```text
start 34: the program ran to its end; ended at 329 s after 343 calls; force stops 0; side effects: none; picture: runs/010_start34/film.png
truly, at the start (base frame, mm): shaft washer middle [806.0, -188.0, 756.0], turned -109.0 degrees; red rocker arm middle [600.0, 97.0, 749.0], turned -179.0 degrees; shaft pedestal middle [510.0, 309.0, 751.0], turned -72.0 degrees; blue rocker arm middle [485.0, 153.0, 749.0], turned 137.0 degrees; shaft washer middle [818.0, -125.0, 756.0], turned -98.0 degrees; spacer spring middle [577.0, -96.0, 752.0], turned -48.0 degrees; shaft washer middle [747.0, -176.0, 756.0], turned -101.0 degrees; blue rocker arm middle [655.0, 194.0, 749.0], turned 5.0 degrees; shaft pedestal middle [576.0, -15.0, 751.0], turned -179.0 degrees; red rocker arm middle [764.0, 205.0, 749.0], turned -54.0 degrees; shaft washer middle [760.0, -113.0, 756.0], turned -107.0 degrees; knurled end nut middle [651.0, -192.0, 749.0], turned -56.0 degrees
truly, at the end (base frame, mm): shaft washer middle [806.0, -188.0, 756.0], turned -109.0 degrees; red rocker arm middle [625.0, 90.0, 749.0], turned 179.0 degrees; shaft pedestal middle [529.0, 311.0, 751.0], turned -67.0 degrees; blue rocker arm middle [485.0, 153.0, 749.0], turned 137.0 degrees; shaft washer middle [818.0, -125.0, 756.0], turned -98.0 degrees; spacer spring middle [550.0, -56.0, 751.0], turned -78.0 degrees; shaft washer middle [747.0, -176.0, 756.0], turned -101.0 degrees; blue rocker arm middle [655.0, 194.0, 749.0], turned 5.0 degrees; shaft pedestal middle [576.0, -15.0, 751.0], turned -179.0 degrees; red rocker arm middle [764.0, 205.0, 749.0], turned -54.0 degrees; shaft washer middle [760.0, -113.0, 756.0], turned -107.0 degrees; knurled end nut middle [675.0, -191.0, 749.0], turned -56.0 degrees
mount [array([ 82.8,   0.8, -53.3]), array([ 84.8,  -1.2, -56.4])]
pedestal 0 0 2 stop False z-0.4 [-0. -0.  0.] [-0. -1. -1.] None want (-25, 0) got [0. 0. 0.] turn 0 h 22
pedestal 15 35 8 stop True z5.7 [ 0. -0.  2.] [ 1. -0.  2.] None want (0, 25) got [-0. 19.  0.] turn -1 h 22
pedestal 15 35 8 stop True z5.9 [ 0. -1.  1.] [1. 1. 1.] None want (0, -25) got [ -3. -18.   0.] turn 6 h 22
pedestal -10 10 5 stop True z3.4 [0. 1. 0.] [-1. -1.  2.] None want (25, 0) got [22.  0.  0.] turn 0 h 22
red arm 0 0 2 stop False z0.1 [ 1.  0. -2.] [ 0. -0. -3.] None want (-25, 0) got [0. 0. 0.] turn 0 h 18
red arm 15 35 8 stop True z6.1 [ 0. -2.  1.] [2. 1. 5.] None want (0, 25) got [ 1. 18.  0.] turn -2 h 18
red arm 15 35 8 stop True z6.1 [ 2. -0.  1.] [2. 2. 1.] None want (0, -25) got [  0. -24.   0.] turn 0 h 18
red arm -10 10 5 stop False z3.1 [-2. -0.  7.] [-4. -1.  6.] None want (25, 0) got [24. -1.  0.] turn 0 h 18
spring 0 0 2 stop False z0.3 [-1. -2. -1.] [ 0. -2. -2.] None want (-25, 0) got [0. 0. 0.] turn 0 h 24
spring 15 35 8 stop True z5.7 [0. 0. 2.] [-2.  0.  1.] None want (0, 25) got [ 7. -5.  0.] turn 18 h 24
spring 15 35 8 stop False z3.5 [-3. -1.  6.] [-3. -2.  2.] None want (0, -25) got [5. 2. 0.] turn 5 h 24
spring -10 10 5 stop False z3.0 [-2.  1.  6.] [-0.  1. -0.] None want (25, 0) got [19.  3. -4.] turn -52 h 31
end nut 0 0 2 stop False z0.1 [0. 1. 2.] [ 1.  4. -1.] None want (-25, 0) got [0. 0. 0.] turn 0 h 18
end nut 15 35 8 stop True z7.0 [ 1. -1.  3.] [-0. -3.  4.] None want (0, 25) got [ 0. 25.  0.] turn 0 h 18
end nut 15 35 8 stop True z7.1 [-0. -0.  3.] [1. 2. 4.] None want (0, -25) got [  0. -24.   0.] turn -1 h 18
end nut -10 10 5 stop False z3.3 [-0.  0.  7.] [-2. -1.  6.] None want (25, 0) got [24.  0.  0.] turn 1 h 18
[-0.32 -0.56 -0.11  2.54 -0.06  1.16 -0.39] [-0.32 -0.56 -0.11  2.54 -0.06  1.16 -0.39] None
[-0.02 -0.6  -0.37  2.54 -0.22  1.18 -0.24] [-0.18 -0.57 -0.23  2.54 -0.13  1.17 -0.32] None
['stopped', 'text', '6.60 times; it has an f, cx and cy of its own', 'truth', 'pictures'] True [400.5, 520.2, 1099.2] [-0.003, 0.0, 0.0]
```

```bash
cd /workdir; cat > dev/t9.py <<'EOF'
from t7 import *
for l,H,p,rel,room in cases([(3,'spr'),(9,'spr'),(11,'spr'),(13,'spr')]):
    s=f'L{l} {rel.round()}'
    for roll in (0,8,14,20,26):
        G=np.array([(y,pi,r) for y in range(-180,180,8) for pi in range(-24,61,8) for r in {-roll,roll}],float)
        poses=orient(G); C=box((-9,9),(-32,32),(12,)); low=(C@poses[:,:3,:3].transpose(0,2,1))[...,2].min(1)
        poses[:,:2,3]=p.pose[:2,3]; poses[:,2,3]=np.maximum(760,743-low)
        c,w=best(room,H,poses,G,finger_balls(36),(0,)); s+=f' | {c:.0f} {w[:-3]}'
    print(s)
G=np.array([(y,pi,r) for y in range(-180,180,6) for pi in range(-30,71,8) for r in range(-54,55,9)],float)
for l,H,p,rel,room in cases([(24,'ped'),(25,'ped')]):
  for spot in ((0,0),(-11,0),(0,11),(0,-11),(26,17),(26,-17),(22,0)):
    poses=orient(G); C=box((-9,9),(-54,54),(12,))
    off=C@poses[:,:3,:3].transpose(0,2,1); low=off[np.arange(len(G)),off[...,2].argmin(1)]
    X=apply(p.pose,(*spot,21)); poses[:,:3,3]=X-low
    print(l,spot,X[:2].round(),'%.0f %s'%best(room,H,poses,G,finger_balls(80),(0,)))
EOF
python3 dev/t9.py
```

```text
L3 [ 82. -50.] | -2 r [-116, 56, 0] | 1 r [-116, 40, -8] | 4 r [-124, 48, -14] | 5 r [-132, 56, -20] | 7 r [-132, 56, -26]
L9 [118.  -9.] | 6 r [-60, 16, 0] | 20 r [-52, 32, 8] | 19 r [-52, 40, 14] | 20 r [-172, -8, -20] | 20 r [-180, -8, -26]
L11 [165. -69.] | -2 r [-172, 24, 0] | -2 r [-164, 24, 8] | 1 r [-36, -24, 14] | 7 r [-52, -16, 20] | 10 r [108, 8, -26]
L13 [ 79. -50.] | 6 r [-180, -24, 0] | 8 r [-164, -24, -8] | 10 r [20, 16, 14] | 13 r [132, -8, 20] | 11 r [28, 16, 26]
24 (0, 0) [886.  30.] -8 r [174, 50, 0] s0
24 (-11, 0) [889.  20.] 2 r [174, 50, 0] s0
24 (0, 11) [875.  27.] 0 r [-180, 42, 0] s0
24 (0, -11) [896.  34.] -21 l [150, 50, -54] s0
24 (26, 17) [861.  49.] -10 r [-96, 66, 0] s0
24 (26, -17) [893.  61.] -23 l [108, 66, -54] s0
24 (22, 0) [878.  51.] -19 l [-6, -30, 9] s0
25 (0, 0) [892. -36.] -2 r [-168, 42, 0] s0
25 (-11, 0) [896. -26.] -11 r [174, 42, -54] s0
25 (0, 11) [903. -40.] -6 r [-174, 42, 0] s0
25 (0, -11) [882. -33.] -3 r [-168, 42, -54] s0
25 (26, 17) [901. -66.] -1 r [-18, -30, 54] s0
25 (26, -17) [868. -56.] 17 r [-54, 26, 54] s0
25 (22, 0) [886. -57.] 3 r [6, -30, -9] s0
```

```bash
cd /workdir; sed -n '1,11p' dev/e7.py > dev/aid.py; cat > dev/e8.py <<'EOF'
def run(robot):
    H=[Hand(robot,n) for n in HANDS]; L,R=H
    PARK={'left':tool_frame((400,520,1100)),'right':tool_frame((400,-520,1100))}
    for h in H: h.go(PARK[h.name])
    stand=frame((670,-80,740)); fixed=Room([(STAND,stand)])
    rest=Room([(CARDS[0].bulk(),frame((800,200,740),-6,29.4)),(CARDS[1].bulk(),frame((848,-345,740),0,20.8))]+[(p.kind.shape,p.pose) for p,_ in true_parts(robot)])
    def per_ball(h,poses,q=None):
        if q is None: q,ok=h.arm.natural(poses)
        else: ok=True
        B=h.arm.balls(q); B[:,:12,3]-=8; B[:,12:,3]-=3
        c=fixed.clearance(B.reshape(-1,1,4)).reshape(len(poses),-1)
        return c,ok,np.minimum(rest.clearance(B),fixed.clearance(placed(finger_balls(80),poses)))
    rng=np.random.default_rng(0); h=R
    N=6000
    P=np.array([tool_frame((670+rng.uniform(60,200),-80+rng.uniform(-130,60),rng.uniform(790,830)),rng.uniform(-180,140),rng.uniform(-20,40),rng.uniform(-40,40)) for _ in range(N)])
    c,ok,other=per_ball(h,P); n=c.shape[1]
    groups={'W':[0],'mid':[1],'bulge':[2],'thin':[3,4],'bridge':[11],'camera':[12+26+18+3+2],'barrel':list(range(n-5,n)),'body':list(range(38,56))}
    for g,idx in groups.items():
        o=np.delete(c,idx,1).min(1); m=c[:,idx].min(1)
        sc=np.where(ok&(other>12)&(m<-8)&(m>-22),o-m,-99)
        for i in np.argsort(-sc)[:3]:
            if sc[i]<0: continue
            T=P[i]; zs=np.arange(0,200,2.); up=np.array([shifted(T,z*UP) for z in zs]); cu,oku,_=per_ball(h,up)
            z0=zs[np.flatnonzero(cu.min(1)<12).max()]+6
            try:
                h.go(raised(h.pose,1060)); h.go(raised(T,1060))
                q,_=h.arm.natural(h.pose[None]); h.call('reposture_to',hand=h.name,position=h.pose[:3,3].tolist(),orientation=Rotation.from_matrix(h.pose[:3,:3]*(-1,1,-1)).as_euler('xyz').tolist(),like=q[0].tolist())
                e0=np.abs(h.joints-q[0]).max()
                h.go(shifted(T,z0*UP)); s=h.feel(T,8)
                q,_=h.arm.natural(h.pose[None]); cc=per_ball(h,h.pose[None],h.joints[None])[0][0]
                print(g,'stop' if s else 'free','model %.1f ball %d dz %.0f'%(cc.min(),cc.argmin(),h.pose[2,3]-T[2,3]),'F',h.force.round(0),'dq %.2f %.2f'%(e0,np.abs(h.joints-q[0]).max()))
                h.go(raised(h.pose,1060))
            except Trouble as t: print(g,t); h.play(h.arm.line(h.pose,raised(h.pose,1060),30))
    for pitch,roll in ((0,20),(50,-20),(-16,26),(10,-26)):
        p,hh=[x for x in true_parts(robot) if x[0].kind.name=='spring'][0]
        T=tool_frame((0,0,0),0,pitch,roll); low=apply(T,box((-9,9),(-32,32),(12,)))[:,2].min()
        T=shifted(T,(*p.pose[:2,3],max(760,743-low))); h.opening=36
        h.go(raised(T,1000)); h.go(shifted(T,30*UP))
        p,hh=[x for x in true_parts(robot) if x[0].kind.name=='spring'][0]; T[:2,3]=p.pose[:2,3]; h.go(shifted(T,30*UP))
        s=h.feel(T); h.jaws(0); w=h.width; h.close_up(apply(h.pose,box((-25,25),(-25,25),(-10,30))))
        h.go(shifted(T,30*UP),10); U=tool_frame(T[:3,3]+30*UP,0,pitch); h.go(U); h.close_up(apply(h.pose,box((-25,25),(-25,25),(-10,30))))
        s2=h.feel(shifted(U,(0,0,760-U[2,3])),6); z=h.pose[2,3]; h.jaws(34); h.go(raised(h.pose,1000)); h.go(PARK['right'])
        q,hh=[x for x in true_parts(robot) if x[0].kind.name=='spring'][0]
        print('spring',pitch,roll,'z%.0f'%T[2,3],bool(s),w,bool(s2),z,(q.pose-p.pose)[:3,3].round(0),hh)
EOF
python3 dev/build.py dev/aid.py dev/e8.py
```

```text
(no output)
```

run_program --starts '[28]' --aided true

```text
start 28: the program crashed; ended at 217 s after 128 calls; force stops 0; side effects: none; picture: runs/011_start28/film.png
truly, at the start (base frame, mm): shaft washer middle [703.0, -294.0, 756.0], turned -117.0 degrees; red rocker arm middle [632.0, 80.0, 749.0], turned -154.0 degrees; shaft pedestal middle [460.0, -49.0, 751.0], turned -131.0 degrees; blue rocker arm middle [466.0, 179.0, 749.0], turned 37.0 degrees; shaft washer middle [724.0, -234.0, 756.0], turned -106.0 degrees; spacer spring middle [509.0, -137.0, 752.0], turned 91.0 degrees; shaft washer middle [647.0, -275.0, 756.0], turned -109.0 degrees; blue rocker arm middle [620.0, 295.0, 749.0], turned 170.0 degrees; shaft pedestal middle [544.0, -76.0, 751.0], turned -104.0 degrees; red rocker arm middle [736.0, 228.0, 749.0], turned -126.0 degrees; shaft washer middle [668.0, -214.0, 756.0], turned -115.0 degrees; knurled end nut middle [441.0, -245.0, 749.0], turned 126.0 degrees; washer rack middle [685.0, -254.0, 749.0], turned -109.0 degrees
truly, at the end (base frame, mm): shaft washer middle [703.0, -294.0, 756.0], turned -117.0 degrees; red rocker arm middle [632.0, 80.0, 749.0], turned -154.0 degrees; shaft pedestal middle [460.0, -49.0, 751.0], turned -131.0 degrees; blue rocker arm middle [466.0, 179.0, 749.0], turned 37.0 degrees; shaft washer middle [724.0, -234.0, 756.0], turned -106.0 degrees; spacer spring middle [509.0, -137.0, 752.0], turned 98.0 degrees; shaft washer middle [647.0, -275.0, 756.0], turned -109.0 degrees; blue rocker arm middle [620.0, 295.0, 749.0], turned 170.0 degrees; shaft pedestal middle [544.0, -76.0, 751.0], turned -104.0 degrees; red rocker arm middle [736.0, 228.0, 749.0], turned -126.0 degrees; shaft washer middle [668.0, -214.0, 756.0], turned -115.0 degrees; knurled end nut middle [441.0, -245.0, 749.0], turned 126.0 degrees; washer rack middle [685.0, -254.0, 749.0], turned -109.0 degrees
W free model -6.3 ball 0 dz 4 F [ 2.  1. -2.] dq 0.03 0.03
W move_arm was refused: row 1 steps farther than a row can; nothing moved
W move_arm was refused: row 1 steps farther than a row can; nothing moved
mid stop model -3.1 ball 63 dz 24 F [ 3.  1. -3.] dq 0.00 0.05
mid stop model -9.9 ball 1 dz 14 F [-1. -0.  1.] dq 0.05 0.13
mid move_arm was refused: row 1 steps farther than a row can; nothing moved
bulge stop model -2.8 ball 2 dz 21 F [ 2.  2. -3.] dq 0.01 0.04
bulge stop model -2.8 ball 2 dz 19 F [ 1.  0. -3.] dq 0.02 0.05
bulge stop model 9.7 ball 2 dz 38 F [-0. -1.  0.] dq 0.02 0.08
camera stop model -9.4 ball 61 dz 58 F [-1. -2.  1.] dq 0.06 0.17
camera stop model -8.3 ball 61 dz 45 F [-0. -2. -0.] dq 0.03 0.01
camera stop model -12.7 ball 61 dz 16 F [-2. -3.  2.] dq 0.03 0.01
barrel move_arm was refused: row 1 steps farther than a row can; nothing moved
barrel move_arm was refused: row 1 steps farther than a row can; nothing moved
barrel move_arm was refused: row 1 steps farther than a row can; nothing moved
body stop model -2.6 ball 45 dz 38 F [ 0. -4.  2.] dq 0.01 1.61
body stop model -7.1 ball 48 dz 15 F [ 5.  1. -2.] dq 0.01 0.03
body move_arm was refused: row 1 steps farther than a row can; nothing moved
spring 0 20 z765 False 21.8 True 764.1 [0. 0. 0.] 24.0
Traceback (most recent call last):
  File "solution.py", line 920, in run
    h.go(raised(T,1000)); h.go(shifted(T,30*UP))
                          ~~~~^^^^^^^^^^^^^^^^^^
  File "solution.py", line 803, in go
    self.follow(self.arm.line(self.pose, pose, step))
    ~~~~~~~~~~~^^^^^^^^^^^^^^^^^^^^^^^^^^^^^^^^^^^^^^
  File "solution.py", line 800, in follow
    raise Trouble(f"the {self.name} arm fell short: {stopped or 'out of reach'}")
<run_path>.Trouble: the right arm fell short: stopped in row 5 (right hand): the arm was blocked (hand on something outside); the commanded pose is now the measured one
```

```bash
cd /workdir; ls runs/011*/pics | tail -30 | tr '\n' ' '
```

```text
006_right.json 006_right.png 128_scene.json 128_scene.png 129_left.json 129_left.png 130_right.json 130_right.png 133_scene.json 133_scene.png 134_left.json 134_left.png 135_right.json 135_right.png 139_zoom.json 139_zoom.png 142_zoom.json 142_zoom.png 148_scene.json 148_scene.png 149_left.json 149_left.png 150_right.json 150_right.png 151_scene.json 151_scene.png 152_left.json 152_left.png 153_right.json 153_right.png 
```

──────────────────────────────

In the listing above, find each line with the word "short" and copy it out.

    raise Trouble(f"the {self.name} arm fell short: {stopped or 'out of reach'}")
<run_path>.Trouble: the right arm fell short: stopped in row 5 (right hand): the arm was blocked (hand on something outside); the commanded pose is now the measured one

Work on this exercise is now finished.